Ah but voter’s also want the country’s finances to be run like Margaret Thatcher’s father’s grocery shop as Richard Murphy points out in his Alex Salmond interview. It never of course occurs to them to follow the money so that repaying the National Debt means all the private sector’s savings since the the year dot (well since some individual, probably a private sector banker, thought up the idea of the National Debt) would have to be taxed out of existence leading to deflation (because the private sector would immediately try to rebuild its savings slashing demand in order to do so). To paraphrase Warren Mosler the National Debt (which in reality is a public credit or a public loan) is nothing more than the pounds spent over many years by the UK government that haven’t yet been used to pay taxes. You’ve heard of Long Covid well the National Debt is Long Credit, very long credit!
Helen, Long Credit. Very good. I wish I’d thought of it.
And yet the Tories still have a majority of support in the opinion polls. Astounding and despairing.
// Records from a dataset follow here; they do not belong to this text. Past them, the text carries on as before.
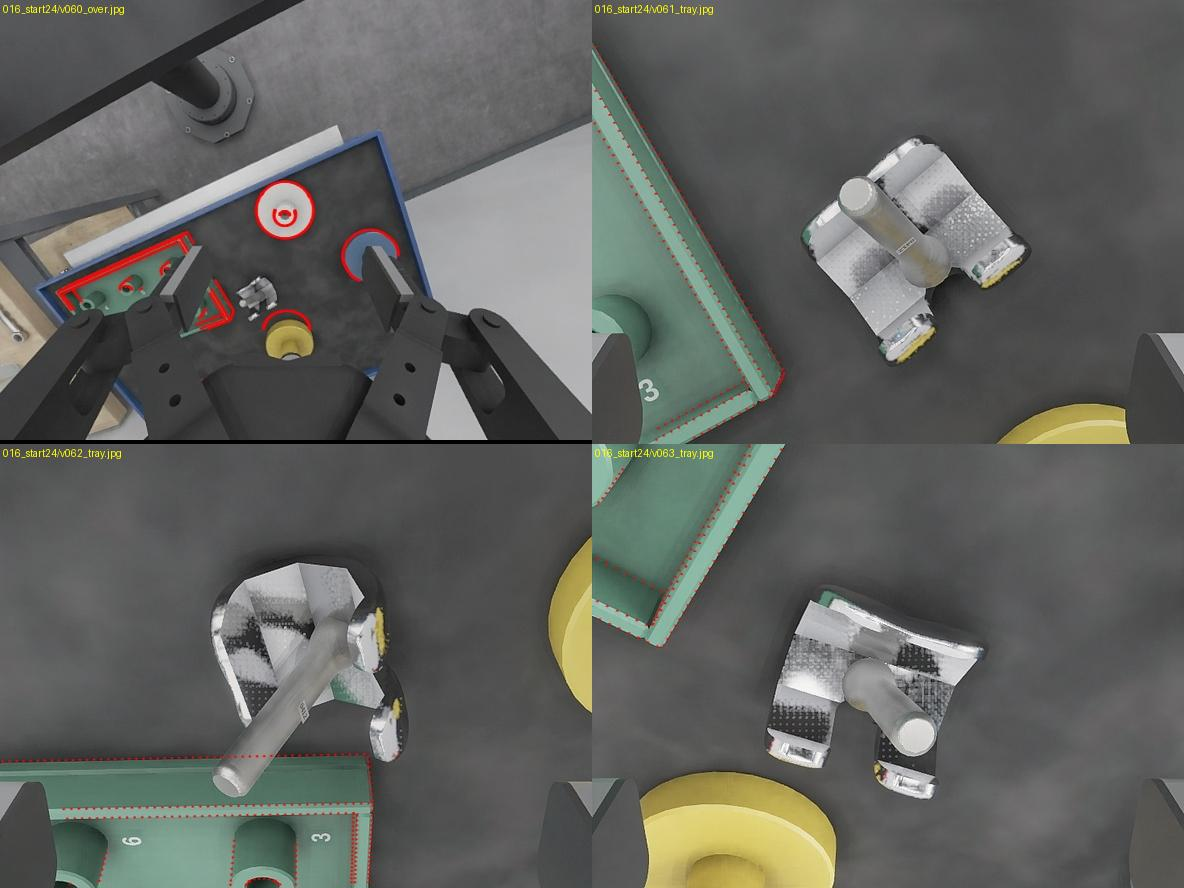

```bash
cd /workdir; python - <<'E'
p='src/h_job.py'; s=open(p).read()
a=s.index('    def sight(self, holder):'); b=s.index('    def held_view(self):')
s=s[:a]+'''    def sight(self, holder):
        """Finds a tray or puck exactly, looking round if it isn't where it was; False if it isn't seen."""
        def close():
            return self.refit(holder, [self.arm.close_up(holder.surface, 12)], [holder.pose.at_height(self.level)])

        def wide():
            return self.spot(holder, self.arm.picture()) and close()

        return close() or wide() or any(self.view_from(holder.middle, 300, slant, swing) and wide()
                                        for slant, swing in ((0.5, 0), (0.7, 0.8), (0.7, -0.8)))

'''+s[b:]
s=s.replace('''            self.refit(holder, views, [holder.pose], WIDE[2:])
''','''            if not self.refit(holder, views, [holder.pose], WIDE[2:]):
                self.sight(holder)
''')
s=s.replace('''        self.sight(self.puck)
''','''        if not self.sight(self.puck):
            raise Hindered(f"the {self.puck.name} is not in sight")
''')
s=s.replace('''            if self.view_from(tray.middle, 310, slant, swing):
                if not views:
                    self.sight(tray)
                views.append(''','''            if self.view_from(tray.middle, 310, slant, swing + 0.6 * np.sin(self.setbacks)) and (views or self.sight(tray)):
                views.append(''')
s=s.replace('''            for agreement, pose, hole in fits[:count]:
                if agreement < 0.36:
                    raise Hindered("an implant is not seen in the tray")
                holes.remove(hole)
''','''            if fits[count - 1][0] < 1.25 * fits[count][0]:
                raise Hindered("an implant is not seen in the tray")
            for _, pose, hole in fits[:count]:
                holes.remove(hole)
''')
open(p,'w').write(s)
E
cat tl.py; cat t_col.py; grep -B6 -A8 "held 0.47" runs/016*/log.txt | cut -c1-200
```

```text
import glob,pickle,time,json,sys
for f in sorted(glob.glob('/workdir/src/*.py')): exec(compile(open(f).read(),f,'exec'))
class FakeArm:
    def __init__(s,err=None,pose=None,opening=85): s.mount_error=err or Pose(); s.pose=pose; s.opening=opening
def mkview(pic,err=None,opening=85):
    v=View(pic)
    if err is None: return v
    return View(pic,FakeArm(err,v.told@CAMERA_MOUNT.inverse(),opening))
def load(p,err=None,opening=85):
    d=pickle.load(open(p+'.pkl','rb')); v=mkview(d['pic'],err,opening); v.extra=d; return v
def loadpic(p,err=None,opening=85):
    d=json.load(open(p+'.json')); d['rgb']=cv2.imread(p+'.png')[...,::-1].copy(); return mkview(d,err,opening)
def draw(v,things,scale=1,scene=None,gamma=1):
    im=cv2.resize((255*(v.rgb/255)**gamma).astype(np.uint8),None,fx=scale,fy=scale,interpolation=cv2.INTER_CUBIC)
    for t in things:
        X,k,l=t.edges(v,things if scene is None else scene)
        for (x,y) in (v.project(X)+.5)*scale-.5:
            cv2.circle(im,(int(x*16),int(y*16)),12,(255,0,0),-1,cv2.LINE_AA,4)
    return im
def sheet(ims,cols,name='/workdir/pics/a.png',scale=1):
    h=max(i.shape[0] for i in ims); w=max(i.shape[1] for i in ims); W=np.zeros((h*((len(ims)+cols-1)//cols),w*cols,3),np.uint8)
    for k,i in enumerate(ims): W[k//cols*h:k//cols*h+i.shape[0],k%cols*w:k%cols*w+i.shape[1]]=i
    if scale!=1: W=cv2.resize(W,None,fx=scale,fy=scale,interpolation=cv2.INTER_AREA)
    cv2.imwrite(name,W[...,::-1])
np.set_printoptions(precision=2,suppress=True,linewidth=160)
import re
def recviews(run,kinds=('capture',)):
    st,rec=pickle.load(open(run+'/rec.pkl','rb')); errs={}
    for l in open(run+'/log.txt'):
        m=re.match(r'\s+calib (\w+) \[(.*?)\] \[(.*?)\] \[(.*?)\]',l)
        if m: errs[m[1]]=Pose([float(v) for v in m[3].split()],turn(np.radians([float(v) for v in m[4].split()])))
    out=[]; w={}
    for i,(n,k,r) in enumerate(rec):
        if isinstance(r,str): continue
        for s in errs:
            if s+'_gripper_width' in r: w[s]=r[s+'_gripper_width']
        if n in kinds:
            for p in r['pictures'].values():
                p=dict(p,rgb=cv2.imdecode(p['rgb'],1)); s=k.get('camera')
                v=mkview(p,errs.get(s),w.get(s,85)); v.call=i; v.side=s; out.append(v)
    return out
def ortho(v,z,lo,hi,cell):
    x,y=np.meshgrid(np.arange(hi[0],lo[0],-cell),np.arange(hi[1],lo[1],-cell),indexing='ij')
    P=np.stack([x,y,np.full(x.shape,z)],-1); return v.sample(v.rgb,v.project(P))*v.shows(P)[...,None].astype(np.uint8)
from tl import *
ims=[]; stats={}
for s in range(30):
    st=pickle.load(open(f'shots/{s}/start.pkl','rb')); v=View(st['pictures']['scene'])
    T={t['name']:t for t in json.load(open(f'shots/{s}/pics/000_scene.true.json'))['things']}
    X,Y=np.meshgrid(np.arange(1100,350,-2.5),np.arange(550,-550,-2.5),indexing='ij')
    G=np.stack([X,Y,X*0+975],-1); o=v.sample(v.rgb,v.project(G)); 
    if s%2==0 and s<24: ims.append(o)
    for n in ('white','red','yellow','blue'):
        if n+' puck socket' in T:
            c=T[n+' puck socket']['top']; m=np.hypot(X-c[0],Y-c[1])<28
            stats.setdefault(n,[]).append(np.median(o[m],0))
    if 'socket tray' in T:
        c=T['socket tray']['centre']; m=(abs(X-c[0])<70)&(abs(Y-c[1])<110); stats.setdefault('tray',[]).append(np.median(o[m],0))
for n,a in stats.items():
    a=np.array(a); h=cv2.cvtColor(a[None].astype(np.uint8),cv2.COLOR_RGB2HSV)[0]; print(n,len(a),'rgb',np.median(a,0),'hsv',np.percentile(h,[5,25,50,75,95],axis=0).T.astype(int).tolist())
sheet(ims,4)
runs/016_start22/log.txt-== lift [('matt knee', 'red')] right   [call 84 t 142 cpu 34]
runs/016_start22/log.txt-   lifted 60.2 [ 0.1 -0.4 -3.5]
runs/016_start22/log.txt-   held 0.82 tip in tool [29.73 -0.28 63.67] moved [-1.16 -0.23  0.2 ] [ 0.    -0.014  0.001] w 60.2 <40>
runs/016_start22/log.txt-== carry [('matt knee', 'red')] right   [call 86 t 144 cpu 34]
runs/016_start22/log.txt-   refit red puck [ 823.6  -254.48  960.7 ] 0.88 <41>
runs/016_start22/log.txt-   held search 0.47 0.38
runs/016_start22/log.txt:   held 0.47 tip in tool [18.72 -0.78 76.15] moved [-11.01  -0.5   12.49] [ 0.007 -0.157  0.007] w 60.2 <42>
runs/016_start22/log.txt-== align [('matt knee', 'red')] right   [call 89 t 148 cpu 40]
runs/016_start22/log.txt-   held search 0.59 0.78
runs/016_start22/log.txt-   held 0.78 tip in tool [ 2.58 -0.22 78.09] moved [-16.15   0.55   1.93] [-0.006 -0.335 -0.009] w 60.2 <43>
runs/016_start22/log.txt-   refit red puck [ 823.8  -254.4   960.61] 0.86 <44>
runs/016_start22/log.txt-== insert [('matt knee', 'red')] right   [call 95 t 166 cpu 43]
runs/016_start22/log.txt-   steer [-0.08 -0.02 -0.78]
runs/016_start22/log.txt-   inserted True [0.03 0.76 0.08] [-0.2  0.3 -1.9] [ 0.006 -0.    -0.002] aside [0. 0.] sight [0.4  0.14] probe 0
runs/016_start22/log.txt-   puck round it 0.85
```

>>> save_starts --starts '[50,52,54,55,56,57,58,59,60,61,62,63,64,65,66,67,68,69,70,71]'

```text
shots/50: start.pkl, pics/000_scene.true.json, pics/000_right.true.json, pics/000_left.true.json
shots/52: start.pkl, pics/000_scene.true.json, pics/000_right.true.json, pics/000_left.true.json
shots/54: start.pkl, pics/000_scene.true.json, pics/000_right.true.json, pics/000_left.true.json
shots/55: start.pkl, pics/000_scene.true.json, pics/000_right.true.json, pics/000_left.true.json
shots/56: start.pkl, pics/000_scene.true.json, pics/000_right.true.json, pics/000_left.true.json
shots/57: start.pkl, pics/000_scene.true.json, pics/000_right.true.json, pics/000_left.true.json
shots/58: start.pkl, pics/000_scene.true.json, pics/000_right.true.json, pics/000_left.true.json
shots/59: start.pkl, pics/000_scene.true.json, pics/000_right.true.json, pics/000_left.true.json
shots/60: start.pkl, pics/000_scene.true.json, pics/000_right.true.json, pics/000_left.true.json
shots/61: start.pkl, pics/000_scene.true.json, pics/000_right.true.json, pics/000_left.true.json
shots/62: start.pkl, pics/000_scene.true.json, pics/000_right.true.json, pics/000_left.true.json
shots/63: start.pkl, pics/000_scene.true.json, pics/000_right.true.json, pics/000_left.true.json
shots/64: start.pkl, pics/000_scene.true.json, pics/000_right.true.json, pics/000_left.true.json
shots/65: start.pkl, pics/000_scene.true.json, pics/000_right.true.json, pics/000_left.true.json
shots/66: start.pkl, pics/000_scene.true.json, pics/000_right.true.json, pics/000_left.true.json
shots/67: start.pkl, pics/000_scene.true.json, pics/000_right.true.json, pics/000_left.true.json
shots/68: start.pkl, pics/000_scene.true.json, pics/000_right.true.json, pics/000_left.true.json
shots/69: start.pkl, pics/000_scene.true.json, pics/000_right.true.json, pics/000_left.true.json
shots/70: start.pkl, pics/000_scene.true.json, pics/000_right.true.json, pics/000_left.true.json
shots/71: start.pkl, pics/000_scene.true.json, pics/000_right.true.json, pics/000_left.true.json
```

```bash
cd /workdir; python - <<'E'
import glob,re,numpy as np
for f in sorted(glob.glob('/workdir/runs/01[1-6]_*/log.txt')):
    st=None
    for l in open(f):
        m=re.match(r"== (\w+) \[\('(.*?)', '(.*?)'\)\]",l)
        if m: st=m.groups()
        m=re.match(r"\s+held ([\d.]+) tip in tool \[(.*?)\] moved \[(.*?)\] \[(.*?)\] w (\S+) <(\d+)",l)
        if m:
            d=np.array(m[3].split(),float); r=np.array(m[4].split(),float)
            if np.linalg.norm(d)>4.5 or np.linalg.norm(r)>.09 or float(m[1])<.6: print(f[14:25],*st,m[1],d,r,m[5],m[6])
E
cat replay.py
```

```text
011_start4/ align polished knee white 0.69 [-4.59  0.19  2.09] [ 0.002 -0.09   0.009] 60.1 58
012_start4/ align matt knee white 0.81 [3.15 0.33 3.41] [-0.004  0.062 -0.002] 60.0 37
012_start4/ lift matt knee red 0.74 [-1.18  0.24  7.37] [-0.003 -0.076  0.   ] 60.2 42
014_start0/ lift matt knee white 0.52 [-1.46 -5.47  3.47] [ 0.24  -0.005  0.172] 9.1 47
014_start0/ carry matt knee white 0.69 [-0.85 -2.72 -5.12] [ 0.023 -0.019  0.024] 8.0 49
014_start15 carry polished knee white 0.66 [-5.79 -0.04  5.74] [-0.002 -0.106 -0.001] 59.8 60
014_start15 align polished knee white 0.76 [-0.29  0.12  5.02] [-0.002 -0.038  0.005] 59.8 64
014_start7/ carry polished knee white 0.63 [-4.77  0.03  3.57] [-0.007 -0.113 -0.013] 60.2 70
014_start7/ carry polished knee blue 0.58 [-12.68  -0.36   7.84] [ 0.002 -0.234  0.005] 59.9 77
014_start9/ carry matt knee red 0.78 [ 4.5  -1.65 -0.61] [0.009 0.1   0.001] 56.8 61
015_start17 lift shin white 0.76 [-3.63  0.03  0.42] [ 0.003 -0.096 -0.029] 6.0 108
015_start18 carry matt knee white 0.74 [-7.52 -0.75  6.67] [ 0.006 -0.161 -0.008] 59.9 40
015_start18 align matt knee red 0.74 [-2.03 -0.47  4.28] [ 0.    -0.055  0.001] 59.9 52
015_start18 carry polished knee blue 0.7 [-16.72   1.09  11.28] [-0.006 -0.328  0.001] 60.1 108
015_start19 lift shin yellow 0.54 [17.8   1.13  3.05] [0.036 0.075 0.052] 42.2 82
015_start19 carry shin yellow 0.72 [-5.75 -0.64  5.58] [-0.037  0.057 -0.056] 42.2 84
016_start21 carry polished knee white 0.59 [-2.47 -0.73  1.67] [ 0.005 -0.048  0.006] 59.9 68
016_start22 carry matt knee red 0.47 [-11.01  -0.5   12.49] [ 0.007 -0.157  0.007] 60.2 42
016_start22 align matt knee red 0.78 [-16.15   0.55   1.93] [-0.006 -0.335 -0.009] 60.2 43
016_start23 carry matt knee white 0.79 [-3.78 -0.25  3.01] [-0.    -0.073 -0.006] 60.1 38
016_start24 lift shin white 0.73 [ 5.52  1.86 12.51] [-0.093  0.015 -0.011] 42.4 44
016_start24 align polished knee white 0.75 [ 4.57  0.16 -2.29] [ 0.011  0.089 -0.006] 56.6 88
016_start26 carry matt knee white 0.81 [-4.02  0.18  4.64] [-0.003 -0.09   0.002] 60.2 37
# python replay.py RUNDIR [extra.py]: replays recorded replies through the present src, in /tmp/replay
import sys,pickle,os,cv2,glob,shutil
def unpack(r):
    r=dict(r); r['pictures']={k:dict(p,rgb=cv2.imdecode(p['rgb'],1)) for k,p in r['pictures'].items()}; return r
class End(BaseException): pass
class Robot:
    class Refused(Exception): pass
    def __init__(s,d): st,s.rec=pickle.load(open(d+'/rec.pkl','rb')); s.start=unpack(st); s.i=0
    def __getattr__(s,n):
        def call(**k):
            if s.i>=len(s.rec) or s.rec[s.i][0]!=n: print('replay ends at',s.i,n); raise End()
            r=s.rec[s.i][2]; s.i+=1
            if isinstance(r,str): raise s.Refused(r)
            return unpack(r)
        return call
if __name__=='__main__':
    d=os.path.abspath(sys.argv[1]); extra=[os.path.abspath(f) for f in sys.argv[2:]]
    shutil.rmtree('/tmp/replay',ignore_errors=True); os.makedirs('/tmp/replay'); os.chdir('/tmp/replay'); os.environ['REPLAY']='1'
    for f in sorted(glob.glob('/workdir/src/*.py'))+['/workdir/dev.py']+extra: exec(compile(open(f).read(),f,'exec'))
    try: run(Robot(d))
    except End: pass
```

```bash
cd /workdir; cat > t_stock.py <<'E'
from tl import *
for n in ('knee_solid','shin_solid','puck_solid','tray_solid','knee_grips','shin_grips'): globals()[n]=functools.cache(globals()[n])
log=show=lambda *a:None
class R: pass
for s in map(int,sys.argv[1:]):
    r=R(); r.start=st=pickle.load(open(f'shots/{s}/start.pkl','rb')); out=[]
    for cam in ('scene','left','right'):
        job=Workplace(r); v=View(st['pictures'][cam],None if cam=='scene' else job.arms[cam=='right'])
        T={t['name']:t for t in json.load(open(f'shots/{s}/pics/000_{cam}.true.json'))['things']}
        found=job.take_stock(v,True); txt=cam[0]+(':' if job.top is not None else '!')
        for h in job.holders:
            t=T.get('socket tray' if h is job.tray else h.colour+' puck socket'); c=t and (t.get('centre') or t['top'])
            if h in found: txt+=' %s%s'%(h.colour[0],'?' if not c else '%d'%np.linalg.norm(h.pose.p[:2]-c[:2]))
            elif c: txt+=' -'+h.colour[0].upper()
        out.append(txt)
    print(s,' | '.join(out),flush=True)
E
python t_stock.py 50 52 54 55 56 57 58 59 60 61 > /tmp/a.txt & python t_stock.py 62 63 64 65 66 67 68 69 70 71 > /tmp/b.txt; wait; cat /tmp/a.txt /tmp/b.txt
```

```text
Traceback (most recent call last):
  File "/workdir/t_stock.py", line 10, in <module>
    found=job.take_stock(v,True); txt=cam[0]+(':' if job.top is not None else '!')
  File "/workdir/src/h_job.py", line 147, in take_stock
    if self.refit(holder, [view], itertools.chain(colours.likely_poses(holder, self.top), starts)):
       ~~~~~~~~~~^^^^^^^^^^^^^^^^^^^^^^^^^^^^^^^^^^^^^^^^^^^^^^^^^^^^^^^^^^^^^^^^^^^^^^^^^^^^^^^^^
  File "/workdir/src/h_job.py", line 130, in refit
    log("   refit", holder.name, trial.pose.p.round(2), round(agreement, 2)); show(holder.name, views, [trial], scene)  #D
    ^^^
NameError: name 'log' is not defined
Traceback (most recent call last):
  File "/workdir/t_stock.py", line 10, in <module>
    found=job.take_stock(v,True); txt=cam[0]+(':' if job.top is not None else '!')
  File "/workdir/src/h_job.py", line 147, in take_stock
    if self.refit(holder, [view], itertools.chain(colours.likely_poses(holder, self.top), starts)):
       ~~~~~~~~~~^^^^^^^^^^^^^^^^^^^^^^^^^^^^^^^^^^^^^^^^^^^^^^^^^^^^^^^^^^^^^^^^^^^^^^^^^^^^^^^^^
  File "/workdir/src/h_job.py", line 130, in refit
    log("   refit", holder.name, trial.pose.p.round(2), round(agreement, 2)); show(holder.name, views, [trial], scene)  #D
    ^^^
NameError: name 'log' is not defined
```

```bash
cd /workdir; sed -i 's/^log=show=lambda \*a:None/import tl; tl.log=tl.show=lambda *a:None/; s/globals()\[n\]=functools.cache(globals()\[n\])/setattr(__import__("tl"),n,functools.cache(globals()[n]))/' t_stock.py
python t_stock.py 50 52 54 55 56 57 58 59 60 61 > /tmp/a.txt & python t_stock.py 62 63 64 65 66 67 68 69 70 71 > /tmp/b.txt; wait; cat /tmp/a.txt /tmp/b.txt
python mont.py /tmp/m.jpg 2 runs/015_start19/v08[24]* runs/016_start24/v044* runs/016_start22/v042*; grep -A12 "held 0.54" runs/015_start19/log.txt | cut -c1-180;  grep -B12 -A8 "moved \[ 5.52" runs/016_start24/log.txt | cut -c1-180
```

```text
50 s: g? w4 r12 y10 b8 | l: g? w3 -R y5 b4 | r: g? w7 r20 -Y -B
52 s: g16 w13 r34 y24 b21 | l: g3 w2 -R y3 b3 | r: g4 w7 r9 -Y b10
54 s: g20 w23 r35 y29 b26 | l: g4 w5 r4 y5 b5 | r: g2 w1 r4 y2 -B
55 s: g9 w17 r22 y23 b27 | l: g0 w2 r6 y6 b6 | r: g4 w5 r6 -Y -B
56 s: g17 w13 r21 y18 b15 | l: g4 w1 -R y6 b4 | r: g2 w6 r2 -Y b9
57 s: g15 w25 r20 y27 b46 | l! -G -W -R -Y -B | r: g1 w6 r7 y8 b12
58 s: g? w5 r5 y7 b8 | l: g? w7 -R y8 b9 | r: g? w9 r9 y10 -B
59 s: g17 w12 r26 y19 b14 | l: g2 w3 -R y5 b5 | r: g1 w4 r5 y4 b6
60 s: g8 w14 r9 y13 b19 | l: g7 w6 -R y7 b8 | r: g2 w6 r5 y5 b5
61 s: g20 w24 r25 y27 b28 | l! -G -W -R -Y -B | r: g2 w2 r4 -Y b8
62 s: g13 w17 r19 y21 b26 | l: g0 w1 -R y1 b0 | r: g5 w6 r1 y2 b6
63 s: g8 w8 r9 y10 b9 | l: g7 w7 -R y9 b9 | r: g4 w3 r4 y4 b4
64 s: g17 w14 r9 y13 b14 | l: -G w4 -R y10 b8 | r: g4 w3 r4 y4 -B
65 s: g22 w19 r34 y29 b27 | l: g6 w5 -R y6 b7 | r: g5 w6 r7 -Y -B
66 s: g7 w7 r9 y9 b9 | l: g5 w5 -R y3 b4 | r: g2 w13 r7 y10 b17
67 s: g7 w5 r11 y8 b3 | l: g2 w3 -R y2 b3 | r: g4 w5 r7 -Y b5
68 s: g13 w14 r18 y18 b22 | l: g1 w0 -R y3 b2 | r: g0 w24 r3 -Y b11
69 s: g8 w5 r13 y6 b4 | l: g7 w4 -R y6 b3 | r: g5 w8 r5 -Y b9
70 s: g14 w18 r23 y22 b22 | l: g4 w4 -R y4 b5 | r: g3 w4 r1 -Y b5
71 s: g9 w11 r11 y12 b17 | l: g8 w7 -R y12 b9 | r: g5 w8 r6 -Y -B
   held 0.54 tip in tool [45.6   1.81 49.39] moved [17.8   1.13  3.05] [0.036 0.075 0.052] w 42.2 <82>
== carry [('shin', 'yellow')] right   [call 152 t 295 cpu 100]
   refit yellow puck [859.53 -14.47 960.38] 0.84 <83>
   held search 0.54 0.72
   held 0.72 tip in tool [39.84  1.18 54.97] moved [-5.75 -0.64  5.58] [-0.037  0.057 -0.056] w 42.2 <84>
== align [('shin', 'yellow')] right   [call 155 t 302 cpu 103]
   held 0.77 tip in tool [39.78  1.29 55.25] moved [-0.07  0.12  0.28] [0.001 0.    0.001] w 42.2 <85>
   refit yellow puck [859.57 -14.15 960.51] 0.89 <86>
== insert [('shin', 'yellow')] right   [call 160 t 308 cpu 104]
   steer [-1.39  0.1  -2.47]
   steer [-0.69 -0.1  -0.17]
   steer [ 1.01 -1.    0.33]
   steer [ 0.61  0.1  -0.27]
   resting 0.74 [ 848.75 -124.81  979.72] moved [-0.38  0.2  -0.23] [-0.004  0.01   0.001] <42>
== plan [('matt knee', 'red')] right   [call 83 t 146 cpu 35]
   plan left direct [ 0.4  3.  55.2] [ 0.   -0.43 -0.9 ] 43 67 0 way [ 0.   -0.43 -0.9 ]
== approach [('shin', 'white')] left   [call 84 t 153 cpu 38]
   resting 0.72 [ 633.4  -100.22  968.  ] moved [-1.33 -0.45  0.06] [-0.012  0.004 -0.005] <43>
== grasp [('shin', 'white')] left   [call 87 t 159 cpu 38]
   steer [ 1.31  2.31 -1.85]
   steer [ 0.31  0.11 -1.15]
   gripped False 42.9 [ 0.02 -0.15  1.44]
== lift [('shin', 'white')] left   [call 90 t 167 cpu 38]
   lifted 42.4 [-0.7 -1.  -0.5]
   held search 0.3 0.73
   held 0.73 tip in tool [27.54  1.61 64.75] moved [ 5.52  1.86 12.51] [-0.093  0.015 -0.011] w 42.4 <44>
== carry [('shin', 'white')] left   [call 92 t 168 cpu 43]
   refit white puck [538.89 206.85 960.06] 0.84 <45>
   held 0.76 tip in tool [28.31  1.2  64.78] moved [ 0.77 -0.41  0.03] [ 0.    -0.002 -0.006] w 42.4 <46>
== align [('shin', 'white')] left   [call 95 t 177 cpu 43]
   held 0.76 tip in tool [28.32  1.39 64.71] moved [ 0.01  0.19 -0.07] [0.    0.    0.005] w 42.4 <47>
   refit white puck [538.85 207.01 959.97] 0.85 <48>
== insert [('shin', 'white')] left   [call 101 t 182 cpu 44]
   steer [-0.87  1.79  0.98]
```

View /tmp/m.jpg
The other issue with burn out in the public sector is presenteeism. Duty can only carry you so far. If your employer and government acts as if you are expendable and replacable it is hard to maintain the internal motivation that is necessary to be a good public servant. So those with transferable skills suited to a depressed labour market will leave, and others will stay, but with little joy. Managers will continue with their ‘infinite improvement’ regimes, but all those tasks they can’t capture on a spreadsheet will deteriorate.
Personally, I think the NHS has already collapsed. The problem is that we never defined what collapse means. In my eyes 50% of frontline staff with serious mental health problems and a 10 million patient waiting list, is collapse. I suspect it feels like collapse to those frontline workers, at any rate.
What is even more annoying for me is that not only does Sunak expect us to pay for a nature made disaster, it also expects us to pay for their incompetence in dealing with it.
It’s injustice piled upon injustice.
All Councils are putting up Council Tax due to the failure of Government to adequately cover the costs of Covid activities, and failure to provide enough funding for the year ahead, and many are on the brink of bankruptcy. Far from support public services many Councils are being forced into cutting the pitiful services we do have, including social care! It is almost beyond belief, except that nothing from this appalling Government is entirely beyond belief anymore.
Agreed
Money has been pumped into the private sector since 2008, what we need now is a little quid pro quo like better employment rights, an end to zero hours contracts, access to reasonable benefits when things go wrong, decent housing with reasonable rent, the list is long. It might have been prudent to have established these ‘concessions’ before handing over the money but even if there had been time no one would have bothered.